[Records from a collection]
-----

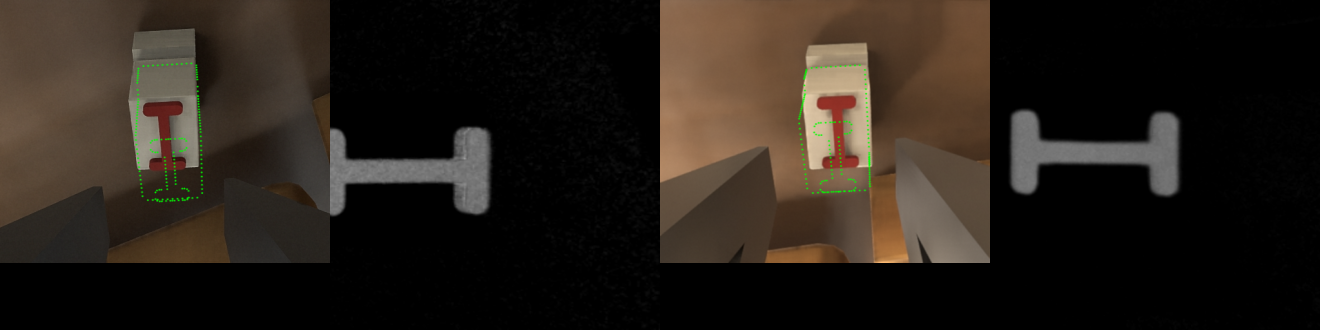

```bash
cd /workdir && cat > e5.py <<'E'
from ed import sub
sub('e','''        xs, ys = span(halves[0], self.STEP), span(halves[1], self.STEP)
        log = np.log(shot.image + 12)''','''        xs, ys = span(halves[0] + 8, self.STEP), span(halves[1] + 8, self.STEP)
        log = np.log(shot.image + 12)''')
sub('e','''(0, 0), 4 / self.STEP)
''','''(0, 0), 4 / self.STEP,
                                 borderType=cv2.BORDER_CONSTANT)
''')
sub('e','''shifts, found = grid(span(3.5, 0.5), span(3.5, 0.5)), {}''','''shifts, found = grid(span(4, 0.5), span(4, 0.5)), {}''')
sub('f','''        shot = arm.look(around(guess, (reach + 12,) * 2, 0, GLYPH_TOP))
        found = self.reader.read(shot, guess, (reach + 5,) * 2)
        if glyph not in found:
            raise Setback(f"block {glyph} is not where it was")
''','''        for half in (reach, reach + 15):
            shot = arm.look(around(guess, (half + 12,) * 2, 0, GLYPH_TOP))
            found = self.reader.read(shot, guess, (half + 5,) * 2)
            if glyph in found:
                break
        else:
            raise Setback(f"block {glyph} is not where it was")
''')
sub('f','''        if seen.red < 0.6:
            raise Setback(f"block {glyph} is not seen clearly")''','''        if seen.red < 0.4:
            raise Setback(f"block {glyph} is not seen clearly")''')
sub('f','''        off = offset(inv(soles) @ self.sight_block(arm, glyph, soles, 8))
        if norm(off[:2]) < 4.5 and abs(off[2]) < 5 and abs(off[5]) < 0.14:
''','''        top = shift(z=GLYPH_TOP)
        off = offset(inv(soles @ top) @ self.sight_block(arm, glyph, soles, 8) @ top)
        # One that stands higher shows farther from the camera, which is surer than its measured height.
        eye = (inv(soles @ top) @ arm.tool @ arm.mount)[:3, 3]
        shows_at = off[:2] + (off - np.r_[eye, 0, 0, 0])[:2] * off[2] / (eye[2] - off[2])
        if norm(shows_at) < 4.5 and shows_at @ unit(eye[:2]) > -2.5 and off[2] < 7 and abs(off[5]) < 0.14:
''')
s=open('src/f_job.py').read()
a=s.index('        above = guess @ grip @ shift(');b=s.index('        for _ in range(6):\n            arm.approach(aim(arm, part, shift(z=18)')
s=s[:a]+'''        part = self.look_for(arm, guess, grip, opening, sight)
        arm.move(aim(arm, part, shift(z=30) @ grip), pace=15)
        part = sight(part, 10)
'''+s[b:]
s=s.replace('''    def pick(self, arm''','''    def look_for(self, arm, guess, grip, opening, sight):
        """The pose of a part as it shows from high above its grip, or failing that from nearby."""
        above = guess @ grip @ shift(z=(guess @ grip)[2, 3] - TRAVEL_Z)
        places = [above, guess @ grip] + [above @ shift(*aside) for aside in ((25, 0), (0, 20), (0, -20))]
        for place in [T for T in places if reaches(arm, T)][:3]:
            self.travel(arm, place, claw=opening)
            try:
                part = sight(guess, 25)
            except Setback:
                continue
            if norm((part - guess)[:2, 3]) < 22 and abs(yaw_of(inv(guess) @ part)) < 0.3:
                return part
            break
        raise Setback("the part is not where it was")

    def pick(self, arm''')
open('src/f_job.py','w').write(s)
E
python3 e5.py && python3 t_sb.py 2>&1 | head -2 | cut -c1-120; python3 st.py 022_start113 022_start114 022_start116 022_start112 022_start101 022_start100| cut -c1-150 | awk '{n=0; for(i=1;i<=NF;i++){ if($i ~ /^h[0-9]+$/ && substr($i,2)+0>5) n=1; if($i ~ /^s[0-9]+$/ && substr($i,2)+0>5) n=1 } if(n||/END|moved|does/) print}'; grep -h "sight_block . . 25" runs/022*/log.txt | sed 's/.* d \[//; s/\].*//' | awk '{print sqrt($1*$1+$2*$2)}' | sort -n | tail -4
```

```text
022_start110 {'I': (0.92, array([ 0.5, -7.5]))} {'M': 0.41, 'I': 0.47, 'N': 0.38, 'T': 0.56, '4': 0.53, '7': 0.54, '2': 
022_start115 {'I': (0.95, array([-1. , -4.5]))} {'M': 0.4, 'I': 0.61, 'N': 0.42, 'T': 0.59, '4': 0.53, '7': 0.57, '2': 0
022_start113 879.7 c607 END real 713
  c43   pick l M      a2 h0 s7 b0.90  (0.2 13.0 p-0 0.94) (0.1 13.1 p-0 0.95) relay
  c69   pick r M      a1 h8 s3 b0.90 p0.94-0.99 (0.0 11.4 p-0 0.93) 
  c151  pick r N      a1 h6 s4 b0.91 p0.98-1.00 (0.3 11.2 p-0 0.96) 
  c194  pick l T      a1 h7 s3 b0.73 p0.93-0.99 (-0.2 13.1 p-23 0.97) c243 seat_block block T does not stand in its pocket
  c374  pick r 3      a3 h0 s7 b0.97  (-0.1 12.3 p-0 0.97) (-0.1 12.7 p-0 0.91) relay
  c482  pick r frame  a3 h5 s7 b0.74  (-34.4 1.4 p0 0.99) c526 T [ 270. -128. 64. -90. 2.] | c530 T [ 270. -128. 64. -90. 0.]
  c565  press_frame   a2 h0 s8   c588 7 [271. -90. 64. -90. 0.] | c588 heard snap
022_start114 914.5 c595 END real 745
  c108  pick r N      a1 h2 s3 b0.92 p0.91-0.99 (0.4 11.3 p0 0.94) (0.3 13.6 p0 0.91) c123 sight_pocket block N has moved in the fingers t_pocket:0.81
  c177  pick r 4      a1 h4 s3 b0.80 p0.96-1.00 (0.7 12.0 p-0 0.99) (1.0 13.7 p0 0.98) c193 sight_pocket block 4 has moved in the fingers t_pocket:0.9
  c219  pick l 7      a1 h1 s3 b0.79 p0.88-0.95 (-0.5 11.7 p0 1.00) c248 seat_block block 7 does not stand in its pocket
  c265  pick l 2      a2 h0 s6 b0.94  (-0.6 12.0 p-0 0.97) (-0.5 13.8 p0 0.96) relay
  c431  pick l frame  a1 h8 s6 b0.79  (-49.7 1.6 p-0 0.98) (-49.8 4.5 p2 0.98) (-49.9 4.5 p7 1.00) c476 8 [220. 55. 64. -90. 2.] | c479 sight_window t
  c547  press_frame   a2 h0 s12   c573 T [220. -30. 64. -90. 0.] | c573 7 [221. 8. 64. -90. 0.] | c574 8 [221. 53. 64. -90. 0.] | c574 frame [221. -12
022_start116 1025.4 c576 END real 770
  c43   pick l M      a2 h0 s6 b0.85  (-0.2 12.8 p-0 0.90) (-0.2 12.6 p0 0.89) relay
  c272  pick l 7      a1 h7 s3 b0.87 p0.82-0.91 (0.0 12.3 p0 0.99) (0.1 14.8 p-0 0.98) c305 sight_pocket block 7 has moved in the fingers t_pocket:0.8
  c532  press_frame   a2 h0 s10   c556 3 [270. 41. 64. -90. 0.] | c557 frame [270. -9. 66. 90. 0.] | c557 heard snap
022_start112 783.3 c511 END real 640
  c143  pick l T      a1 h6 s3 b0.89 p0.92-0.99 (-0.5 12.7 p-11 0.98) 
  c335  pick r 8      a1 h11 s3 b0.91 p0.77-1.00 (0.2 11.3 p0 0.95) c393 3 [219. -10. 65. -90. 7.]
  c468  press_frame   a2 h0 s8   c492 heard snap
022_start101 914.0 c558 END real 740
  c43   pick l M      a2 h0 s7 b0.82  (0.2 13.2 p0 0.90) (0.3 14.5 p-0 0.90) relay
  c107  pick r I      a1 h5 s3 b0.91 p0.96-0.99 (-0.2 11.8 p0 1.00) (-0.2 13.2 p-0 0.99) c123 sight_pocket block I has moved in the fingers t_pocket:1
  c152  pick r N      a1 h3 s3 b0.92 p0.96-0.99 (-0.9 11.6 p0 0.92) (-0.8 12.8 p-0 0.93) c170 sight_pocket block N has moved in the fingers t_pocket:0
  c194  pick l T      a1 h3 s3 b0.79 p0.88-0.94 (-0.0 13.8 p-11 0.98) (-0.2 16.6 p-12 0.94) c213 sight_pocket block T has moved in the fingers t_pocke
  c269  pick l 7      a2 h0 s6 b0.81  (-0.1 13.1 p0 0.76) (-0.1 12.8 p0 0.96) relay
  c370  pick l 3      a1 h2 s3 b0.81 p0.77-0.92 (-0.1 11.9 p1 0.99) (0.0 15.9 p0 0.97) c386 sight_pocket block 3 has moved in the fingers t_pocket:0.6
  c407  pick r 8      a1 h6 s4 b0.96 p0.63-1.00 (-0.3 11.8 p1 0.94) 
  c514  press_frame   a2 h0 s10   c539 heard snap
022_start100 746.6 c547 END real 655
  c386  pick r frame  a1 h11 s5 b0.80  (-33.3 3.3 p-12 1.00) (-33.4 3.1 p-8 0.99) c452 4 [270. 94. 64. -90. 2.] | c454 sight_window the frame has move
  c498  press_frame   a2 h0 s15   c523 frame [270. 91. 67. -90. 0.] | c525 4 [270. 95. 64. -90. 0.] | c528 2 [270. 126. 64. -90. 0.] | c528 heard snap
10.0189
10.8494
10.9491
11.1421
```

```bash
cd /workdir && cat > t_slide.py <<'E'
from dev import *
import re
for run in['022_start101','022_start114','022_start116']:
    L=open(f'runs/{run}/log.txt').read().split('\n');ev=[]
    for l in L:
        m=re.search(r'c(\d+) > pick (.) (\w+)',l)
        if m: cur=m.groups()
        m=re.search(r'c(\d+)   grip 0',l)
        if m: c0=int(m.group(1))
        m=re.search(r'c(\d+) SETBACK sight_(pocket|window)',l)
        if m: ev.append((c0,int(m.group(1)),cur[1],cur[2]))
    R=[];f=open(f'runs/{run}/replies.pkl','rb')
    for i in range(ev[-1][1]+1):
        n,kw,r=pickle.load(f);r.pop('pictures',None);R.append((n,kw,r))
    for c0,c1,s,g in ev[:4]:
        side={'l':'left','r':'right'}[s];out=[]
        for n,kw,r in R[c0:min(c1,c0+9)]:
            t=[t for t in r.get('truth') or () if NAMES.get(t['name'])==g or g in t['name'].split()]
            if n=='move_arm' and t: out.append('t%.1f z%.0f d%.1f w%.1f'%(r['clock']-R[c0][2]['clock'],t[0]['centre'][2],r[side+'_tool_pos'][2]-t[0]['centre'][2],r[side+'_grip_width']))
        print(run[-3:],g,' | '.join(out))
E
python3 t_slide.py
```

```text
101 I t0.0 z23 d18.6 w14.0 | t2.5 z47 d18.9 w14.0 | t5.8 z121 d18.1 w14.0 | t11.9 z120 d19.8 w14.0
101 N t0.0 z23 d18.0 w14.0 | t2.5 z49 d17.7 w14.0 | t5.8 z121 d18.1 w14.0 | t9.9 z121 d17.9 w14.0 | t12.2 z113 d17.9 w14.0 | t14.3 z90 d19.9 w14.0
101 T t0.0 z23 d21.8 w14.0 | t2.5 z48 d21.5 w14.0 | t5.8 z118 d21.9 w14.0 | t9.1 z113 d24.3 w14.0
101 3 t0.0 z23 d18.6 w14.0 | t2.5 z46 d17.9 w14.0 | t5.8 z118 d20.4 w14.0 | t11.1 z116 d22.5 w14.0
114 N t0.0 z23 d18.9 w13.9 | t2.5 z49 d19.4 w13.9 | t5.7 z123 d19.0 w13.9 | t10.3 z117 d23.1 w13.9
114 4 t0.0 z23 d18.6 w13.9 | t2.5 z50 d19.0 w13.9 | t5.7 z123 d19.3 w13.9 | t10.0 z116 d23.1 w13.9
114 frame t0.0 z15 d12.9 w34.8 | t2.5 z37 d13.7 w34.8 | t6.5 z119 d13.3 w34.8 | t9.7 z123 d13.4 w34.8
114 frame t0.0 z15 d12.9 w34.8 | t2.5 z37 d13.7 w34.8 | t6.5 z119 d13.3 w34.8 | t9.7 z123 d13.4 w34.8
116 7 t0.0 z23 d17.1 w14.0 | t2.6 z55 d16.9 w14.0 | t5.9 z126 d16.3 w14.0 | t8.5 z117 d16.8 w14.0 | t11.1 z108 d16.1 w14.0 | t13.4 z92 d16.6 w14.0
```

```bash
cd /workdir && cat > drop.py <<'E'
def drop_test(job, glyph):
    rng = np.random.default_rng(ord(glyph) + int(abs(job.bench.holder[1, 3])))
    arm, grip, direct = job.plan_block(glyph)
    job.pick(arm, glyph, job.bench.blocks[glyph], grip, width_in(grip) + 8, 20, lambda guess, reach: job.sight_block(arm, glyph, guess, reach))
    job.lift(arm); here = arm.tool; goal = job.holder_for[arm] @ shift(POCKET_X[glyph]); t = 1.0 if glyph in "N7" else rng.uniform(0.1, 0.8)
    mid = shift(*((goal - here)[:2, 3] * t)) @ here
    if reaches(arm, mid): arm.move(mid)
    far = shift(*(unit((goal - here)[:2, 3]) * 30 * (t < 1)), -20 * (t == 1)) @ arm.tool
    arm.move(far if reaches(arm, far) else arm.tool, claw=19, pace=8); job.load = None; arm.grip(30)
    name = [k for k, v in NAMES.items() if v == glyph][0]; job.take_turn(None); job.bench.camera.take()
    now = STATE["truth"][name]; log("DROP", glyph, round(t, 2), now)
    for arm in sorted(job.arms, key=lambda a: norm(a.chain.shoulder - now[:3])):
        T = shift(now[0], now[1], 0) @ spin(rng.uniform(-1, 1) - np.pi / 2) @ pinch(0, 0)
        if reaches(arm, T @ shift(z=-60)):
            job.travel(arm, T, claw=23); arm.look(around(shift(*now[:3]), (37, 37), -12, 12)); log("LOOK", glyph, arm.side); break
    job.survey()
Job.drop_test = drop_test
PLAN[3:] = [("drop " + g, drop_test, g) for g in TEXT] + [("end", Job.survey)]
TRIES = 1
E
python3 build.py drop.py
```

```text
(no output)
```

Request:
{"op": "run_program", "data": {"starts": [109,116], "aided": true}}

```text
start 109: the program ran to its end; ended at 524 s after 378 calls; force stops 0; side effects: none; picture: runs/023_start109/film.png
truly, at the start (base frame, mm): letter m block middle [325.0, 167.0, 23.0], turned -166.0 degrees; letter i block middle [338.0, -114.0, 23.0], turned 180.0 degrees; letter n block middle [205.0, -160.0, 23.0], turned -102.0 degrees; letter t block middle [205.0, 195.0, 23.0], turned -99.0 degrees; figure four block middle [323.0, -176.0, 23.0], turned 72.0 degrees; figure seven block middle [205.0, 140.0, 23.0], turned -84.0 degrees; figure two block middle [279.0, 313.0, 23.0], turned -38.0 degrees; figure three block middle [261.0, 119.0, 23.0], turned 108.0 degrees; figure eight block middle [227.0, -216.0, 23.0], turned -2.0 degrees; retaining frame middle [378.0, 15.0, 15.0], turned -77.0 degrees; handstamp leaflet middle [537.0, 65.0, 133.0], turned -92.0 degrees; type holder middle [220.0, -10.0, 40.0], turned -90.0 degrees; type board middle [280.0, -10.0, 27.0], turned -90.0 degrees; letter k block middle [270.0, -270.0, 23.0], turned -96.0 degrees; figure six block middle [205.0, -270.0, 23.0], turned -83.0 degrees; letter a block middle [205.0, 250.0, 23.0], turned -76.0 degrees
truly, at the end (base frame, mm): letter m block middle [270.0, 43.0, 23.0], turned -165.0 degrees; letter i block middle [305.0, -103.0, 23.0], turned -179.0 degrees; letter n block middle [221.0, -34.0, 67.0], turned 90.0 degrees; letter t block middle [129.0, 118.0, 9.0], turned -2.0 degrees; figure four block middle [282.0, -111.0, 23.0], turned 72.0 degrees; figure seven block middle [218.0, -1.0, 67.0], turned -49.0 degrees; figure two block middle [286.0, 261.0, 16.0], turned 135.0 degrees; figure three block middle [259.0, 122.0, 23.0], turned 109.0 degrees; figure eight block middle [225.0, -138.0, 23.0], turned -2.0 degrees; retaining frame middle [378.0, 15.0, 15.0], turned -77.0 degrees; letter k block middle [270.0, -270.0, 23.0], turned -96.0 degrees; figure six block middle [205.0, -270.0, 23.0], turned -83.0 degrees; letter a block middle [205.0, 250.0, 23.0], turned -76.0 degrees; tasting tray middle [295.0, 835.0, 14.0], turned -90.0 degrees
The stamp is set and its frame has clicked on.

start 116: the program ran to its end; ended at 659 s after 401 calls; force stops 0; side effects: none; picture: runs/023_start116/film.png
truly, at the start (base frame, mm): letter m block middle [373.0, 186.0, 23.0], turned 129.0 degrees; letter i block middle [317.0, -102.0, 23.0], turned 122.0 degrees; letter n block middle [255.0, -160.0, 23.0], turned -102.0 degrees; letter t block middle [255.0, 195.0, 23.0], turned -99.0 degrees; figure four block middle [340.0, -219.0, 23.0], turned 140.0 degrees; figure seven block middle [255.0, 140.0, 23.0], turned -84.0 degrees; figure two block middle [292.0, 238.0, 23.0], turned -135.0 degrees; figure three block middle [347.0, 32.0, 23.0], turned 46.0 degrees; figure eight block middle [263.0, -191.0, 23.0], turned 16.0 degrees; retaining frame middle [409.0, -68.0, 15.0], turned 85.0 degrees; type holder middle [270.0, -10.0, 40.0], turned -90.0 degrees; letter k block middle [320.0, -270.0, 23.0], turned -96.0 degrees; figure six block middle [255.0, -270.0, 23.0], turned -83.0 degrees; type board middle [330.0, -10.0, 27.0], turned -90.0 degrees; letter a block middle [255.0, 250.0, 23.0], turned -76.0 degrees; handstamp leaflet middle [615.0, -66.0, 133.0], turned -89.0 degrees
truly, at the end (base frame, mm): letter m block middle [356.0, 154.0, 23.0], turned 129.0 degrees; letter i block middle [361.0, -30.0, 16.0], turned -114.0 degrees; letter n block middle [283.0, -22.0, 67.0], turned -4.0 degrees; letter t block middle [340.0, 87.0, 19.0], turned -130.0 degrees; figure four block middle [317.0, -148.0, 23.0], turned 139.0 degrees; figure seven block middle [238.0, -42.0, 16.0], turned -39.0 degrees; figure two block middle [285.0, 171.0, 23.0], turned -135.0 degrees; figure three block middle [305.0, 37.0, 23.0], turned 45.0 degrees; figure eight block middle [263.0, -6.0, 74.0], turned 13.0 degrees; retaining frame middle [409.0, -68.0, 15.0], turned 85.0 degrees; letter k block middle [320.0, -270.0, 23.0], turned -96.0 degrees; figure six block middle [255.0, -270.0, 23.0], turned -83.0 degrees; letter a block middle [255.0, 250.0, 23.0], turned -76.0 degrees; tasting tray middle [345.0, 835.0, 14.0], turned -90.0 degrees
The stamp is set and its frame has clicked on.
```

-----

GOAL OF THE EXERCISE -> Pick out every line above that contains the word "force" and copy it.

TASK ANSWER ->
start 109: the program ran to its end; ended at 524 s after 378 calls; force stops 0; side effects: none; picture: runs/023_start109/film.png
start 116: the program ran to its end; ended at 659 s after 401 calls; force stops 0; side effects: none; picture: runs/023_start116/film.png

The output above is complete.